TSMC capex spending is definitely a leading indicator for the IT industry at this point, and chief financial officer Wendell Huang explained why. But the coupling between what is happening at TSMC and what is happening across the broad swatch of the IT industry is not as tight as you might think.

“At TSMC, a higher level of capital expenditures is always correlated with higher growth opportunities in the following years,” Huang said. “In the past few years, we have sharply increased our capex spending in preparation to capture or harvest the growth opportunities from HPC, AI and 5G megatrends. Despite a challenging 2023, our revenue remains well on track to grow between 15 percent and 20 percent CAGR over the next several years in US dollar terms, which is the target we communicated back in our January 2022 Investor Conference. With our 2024 CapEx guidance of US $28 billion to US $32 billion, the rate of increase of our capital spending has begun to level off as we capture and harvest the growth. The objectives of TSMC’s capital management are to fund the company’s growth organically, generate good profitability, preserve financial flexibility and distribute a sustainable and steadily increasing cash dividend to shareholders.”

Such an increase in the dividend was just authorized by the board, which is a kind of profit taking. But you will note that TSMC is not seeing such a demand for chips that it thinks it needs to spend $35 billion or even $40 billion on capex this year or into the future.

The point is this: That TSMC’s capex is going to be relatively flat doesn’t mean the chip business will not get back to booming. It is that it has the right balance of chip manufacturing and packaging capacity to meet the current boom, especially when it does things like make 3 nanometer chips with rejiggered 5 nanometer equipment, as it is doing.

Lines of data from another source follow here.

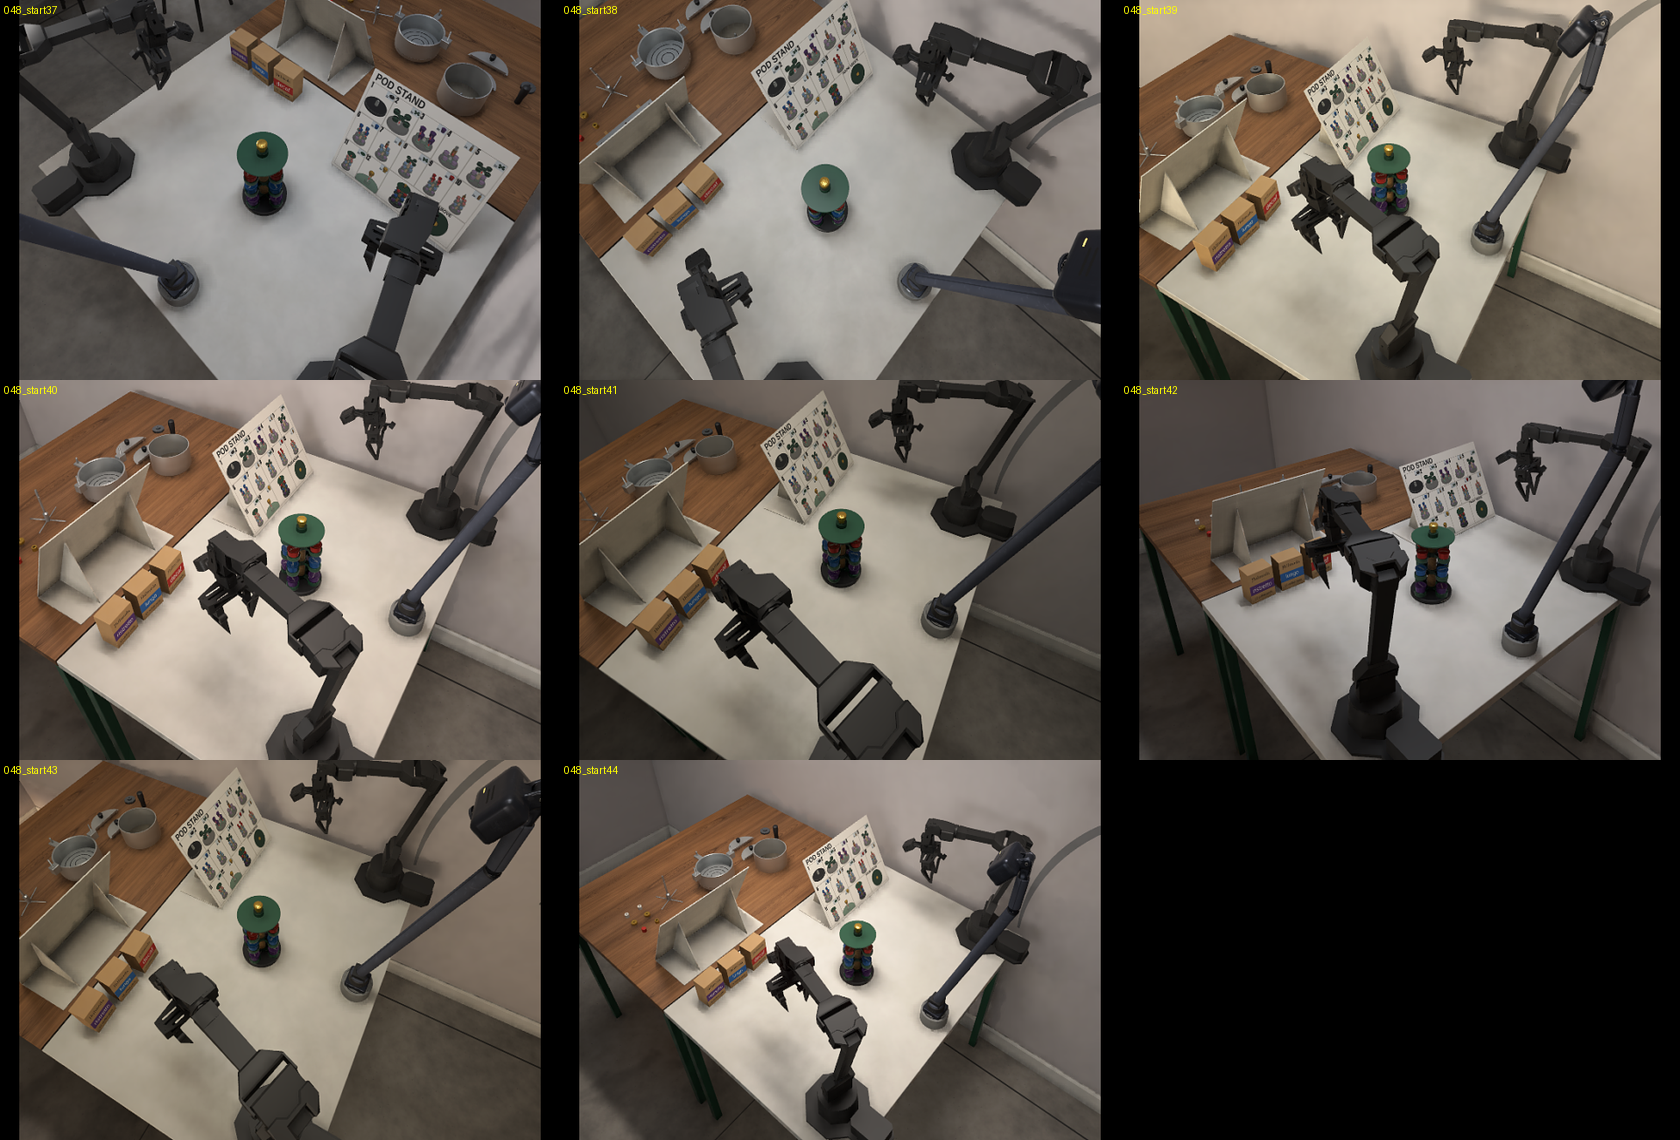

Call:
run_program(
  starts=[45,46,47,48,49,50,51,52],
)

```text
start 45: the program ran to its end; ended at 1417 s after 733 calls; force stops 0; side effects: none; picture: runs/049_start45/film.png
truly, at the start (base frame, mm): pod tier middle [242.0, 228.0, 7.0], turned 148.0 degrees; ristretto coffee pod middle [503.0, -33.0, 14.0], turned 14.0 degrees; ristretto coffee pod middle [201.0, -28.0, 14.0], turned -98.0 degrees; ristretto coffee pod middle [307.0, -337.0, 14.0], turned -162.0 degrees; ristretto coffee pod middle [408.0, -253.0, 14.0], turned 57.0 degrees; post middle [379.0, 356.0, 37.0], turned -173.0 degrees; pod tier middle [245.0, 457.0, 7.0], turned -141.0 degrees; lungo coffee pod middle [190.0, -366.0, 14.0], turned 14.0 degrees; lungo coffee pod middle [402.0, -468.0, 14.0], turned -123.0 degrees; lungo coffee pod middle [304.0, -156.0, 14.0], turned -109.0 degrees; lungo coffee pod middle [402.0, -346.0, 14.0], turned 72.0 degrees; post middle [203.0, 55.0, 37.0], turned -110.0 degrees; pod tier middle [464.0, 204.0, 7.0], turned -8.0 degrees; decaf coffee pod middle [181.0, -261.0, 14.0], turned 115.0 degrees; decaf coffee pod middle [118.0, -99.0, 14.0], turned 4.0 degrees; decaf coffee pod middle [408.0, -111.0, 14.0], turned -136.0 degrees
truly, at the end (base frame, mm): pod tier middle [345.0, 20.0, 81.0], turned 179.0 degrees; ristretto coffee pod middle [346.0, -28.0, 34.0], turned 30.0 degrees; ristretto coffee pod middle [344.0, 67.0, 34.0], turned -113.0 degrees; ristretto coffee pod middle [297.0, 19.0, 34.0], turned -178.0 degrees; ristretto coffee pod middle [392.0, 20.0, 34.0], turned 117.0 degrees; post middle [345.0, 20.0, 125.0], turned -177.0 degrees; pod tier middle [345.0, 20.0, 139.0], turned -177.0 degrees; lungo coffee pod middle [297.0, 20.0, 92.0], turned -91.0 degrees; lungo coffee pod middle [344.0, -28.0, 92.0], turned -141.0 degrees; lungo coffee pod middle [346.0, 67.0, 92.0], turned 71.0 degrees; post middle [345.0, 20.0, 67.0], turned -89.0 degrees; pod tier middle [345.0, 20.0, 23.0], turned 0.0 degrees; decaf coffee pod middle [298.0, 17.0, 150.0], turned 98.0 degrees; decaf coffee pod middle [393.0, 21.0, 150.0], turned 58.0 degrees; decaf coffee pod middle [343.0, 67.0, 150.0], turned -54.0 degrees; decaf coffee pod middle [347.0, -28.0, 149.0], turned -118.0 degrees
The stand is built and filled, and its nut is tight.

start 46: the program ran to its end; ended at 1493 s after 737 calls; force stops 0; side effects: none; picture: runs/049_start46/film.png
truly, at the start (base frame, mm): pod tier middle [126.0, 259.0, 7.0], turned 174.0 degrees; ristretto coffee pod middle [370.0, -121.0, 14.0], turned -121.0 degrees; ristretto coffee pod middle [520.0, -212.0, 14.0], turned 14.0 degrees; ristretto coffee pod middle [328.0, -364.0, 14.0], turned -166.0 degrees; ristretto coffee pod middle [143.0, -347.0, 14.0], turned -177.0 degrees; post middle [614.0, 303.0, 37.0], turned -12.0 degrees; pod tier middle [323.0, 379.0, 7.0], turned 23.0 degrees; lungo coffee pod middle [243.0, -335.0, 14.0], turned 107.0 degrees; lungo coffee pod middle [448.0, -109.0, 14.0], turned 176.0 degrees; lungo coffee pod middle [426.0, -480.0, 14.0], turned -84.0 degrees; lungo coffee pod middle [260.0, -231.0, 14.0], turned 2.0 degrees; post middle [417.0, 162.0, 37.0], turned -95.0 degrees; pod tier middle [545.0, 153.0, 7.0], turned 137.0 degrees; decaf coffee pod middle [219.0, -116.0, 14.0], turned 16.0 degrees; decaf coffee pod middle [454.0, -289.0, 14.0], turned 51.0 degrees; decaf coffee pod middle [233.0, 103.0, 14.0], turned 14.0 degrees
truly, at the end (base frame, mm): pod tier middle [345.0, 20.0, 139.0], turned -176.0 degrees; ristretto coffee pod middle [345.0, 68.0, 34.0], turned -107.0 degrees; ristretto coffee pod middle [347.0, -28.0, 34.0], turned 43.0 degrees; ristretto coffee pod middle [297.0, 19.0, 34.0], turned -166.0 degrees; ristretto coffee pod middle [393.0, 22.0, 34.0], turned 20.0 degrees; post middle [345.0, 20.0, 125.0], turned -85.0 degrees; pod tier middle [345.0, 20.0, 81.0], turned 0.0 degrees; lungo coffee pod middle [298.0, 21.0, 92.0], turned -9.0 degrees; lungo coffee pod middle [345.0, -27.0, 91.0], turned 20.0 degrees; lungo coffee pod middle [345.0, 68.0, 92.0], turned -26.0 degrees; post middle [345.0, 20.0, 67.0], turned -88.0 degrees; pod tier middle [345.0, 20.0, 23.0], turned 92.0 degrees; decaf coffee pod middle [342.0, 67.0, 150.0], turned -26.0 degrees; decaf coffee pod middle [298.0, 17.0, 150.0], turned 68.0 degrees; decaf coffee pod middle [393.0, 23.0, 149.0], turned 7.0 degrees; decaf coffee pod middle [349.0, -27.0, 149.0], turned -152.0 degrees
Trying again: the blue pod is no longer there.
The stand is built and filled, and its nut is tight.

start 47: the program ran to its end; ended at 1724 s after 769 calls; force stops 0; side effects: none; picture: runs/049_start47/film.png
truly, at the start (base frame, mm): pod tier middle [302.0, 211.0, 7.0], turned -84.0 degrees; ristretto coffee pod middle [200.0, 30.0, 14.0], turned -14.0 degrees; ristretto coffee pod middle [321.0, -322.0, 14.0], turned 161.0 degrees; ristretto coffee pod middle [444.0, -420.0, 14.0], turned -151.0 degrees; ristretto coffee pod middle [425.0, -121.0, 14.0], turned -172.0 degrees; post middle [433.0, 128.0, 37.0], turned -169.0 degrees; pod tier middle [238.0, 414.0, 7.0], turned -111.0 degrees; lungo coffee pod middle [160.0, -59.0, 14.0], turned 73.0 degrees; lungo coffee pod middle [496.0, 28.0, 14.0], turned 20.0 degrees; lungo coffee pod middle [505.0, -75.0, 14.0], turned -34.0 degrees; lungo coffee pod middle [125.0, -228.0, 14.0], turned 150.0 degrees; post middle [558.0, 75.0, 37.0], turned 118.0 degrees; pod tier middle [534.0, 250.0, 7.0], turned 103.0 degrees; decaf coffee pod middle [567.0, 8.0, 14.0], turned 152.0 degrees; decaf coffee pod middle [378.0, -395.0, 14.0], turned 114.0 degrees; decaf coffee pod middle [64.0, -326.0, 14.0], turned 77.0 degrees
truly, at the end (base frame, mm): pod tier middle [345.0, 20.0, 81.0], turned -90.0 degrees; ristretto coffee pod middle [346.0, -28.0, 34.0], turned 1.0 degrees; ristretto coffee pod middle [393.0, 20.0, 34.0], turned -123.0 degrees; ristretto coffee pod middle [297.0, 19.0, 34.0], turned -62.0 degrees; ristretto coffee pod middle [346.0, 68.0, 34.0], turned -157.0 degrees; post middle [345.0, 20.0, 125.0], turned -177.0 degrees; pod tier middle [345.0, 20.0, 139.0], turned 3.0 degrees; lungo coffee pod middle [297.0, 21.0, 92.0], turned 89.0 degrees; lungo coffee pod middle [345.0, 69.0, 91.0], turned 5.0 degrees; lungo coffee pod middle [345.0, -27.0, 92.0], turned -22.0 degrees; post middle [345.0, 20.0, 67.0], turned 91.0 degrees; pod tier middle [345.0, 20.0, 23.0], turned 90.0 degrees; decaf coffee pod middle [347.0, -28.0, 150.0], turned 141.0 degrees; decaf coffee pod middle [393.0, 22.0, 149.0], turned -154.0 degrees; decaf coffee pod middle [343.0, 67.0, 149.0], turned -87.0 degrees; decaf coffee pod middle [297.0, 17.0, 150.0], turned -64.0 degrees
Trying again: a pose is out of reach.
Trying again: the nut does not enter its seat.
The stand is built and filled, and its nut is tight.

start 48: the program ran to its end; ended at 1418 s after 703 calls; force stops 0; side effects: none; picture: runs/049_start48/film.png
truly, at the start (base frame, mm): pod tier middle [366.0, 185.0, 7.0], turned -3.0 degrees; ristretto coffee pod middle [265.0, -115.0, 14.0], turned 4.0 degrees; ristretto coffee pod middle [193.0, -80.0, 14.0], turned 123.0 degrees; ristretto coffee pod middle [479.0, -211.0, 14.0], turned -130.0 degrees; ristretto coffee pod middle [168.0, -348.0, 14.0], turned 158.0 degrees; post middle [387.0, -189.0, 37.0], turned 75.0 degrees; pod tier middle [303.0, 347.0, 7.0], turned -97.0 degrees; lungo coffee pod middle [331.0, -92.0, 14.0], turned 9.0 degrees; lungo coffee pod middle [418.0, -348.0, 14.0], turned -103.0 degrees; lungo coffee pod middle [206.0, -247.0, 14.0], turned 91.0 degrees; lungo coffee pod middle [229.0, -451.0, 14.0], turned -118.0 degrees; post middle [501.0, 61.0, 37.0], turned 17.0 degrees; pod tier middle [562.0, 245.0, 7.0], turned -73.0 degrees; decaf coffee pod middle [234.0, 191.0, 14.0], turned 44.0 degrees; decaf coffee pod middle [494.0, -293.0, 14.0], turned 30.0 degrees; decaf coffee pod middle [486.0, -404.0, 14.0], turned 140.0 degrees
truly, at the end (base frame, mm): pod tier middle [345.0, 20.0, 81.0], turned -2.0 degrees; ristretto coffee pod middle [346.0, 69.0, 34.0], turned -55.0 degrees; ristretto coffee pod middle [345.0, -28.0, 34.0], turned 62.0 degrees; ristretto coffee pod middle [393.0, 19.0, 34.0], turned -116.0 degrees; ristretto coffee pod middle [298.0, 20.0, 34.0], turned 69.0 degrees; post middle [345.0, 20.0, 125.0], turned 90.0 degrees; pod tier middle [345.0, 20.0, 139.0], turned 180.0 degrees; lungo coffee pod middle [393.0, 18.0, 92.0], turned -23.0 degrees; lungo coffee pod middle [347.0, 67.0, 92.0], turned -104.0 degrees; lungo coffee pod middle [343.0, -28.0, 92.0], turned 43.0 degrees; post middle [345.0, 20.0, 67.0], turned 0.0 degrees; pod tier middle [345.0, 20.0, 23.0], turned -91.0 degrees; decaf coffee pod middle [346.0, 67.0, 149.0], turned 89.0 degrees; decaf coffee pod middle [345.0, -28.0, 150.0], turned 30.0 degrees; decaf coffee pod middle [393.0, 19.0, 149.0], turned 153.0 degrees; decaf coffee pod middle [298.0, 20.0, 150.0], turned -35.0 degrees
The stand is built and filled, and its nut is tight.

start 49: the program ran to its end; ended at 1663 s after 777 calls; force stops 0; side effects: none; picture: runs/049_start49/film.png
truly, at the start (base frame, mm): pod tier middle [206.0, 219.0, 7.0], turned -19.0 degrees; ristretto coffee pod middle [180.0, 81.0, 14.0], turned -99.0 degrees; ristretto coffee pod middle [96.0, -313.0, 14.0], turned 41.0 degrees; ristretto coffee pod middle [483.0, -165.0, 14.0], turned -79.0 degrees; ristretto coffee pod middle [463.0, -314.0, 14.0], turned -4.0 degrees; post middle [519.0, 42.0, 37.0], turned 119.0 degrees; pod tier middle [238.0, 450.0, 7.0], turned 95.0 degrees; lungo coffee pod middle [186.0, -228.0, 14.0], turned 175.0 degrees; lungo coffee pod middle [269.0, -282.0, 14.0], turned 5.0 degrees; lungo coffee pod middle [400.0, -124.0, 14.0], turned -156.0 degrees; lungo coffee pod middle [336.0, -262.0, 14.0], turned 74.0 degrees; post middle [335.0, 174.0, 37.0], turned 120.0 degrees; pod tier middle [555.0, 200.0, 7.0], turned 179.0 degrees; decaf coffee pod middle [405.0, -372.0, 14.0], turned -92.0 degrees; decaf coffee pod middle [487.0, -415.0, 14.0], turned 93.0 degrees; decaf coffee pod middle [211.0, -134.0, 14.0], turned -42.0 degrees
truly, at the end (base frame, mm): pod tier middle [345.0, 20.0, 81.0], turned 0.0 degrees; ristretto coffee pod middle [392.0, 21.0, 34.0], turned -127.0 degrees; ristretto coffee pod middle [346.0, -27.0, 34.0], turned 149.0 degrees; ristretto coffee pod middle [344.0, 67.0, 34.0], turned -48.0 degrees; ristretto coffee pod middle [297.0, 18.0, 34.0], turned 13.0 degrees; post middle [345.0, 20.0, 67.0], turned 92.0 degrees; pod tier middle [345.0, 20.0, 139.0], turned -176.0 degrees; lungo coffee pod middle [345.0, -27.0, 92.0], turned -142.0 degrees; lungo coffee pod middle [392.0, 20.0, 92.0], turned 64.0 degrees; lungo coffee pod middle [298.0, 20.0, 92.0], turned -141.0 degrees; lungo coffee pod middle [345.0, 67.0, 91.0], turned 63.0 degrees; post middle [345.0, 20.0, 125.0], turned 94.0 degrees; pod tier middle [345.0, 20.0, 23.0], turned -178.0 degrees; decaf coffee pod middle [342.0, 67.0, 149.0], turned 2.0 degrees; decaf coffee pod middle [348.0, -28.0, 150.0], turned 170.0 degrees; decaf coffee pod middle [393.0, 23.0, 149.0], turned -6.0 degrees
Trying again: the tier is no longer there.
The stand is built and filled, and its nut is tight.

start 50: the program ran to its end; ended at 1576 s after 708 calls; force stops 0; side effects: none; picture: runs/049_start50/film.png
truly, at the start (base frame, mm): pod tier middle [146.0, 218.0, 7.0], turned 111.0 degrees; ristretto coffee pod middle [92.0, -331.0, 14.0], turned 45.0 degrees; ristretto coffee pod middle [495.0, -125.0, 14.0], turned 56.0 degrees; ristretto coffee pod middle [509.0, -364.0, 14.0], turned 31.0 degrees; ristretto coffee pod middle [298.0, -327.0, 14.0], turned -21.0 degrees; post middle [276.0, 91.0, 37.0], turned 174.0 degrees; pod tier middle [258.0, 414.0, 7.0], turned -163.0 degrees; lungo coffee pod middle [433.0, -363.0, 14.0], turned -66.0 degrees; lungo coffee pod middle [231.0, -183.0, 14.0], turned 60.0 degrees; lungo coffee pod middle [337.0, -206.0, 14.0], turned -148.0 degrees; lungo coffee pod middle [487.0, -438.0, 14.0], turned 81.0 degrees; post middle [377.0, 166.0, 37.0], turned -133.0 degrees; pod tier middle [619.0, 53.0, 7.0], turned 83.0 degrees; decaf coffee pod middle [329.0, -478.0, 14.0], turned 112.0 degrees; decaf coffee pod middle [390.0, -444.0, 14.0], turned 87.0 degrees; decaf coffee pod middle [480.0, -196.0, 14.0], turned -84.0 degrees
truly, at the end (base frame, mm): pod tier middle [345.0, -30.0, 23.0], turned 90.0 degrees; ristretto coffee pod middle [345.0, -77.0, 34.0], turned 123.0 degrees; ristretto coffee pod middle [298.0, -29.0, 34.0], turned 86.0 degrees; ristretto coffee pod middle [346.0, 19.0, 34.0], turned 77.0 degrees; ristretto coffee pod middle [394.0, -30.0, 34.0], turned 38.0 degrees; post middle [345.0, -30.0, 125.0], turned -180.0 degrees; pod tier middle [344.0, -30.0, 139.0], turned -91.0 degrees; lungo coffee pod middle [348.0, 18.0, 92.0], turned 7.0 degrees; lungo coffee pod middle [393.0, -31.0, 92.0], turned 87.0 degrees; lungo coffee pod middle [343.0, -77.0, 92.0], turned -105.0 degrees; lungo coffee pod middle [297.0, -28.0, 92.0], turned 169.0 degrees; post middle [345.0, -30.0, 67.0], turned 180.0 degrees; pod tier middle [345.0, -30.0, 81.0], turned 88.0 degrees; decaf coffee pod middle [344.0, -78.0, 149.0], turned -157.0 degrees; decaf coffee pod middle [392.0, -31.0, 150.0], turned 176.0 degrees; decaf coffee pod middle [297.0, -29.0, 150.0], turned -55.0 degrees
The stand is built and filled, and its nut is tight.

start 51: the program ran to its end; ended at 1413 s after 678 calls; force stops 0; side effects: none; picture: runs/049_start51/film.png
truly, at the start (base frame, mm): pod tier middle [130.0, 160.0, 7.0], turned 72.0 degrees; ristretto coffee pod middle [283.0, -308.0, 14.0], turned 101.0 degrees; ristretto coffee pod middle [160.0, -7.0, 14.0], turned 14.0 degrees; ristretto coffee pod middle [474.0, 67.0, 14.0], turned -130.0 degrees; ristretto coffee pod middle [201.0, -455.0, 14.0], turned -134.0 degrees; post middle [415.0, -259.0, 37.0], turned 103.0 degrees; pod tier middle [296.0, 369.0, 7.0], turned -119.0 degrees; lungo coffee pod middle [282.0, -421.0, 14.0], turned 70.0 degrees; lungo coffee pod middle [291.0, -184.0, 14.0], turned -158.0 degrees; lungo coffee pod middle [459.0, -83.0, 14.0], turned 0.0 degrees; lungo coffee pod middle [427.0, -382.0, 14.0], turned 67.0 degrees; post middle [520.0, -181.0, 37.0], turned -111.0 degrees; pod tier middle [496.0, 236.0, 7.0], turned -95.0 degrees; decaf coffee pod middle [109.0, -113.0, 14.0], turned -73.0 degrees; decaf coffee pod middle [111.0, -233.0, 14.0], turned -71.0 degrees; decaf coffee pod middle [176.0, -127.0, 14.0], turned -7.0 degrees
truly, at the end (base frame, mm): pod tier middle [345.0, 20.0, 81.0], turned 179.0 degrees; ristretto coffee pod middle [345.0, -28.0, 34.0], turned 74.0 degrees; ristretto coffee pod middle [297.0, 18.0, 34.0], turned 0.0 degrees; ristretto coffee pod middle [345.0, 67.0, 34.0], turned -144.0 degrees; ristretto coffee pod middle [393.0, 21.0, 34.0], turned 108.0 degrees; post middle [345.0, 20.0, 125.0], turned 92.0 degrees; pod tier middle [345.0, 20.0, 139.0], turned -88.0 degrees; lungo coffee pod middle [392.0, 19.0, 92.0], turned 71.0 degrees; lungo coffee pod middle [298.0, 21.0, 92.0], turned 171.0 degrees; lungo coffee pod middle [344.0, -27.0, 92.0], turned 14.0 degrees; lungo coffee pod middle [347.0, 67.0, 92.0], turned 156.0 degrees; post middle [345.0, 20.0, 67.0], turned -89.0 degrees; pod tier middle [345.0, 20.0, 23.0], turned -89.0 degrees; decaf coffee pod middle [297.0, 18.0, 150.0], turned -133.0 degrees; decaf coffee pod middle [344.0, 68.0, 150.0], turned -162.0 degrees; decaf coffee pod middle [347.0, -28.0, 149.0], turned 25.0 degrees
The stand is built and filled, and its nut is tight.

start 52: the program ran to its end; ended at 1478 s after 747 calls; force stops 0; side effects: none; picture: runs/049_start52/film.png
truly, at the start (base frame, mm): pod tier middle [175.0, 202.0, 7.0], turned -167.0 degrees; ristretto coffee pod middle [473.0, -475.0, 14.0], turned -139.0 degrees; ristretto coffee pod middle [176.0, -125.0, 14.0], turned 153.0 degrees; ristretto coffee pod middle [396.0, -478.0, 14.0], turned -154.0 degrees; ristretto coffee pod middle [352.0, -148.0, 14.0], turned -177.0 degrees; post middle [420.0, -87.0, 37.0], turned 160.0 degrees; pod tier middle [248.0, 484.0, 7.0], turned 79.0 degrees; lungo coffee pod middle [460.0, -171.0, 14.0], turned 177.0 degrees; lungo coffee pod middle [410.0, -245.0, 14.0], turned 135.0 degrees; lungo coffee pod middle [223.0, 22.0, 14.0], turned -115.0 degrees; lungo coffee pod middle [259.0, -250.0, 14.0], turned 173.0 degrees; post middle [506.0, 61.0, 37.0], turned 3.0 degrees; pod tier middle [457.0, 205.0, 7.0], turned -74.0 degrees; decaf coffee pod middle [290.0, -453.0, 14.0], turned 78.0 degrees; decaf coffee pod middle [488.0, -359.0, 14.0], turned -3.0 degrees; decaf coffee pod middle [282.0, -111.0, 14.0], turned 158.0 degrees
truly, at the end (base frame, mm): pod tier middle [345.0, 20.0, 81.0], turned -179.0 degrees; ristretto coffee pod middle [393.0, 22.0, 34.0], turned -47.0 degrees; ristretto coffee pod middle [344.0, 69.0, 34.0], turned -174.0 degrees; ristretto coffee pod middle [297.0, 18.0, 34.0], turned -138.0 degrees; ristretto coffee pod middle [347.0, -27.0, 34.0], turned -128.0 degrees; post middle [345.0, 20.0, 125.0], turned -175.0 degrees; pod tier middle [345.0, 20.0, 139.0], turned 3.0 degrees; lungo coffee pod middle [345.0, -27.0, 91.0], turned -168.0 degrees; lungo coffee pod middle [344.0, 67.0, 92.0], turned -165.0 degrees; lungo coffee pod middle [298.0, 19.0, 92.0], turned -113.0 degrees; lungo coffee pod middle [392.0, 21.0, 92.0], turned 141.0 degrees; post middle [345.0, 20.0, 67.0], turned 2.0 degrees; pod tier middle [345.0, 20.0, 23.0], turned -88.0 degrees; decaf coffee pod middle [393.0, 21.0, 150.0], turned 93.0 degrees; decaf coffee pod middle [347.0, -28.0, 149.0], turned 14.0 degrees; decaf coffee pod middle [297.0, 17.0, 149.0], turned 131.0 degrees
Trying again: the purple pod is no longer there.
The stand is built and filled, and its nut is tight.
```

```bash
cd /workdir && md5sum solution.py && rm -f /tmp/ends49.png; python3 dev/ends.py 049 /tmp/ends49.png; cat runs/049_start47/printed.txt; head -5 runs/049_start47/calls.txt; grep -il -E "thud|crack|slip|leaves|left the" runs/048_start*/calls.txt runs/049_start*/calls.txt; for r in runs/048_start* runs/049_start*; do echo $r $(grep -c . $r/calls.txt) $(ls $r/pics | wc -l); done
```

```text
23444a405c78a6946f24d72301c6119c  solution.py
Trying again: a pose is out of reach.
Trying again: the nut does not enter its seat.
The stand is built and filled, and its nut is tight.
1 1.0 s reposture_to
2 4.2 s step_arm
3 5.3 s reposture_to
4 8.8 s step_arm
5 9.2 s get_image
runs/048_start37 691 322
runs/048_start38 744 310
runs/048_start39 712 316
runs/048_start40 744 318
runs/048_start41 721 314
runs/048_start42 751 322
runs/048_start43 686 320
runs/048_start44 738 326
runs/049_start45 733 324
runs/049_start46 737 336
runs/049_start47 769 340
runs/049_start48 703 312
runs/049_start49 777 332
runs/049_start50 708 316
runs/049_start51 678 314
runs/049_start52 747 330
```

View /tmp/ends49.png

The interesting thing to watch over the long term is how much money TSMC extracts from a wafer each quarter. Back in 2005, when the company was still young, it brought in somewhere around $3,000 per wafer. (This data is normalized to 12-inch wafer equivalents.) Starting in late 2018, that revenue per wafer started creeping up and within a few short years has approached $6,000 per wafer. In the most recent quarter, the company etched 2.957 million 12-inch wafer equivalents and the average revenue per wafer was $6,636. As more complex and more valuable CPUs, GPUs, NNPs, DPUs, and switch ASICs come out of the TSMC foundries, that number can only rise in the years ahead.

Some of that is die to advanced processes and packaging, which cost more than prior technologies and which are absolutely necessary to advance the state of the art in compute and networking (and therefore storage).

It is important to realize that as each node gets more expensive, there will be tremendous pressure on TSMC’s profits and on that nearly $47 billion cash pile it has accumulated.

But for now, let’s enjoy the moment. In the December quarter, the smartphone business that drove 43 percent of TSMC’s revenues was up 25.2 percent sequentially to $8.44 billion, and the so-called HPC business – which is high end compute and switching devices used in client devices and datacenter infrastructure – was up 16.3 percent sequentially to that same $8.44 billion.

This is a good sign for the semiconductor industry, which has had a tough 2023. Excepting Nvidia and AMD, of course.

We look forward to seeing how the Thundering Thirteen do as they roll out their financial results for the last quarter of 2023.